Princípio da afetividade como um dos princípios fundamentais norteadores do Direito de Família¹

O princípio da afetividade é um princípio constitucional implícito, ou seja, não está disposto de forma expressa na Constituição Federal de 1988, mas que decorre, principalmente, do macroprincípio da dignidade humana, o qual também é pré-existente a nossa legislação.

Foi com base nesses dois princípios que, antes mesmo da promulgação da Constituição Federal de 1988, em 1977, nosso ordenamento jurídico passou a possibilitar o divórcio, ainda que de forma ainda limitada.

Vigorava em nosso país que o casamento era uma instituição sagrada e que não poderia ser desfeita, de modo que quando os casais não mais quisessem continuar com o relacionamento poderiam se separar (se desquitar), mas não poderiam casar novamente, pois o instituto do DESQUITE não encerrava o matrimônio anterior.

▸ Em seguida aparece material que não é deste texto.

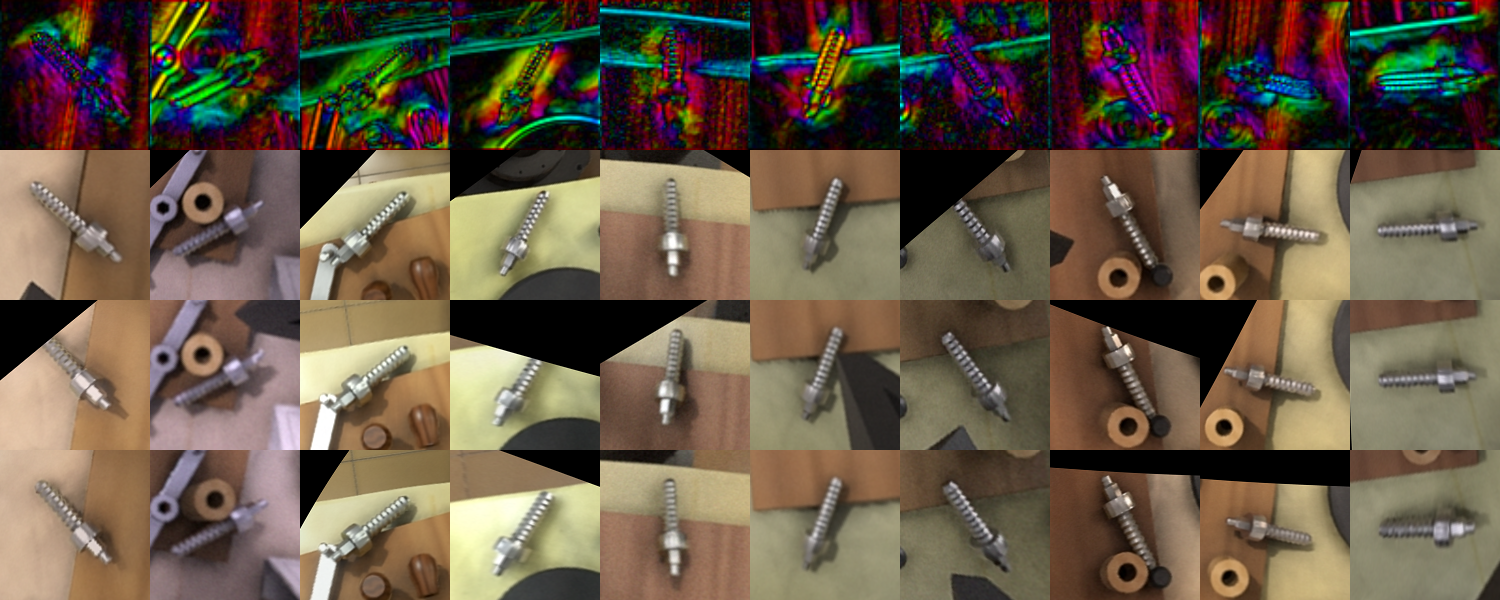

Com a evolução do pensamento da sociedade, passou-se a entender que não era mais possível obrigar as pessoas a permanecerem vinculadas quando não mais existisse o amor. Evoluindo também os ensinos jurídicos, o afeto tornou-se um valor e, logo após, ganhou o status de princípio, de modo que, atualmente, “sem afeto, não se pode dizer que há família. Ou, se falta o afeto, a família é uma desordem ou uma desestrutura”².

Em virtude do princípio da afetividade, a família só faz sentido se estiver alicerçada no afeto. No entanto, o afeto, por si só, não é o único elemento para se verificar a existência de uma entidade familiar; existem outros elementos que devem coexistir juntamente com o afeto, ainda que sua presença seja fator decisivo e justificador para a constituição da família.

Juntamente com o afeto, deve estar presente a solidariedade, a responsabilidade, a cumplicidade, a vivência e a convivência. Ainda, ao se falar em uma família conjugal, tem-se presente a sexualidade do casal, enquanto que se houver filhos (família parental), tem-se a associação de todos esses elementos com o serviço, vez que o exercício de funções paternas/maternas se exteriorizam com atos de cuidado, sustento, educação, imposição de limites, etc.

Da mesma forma que o princípio da afetividade trouxe modificações no âmbito do relacionamento entre cônjuges e companheiros, também é com base nos fundamentos deste princípio que se originou a teoria da parentalidade socioafetiva.

A teoria da parentalidade socioafetiva autoriza que terceiros, não fornecedores de material genético para crianças e adolescentes, em virtude do afeto e da convivência, possam ser reconhecidos como responsáveis legais (pais e mães) daqueles a quem dedicam tanto amor e carinho.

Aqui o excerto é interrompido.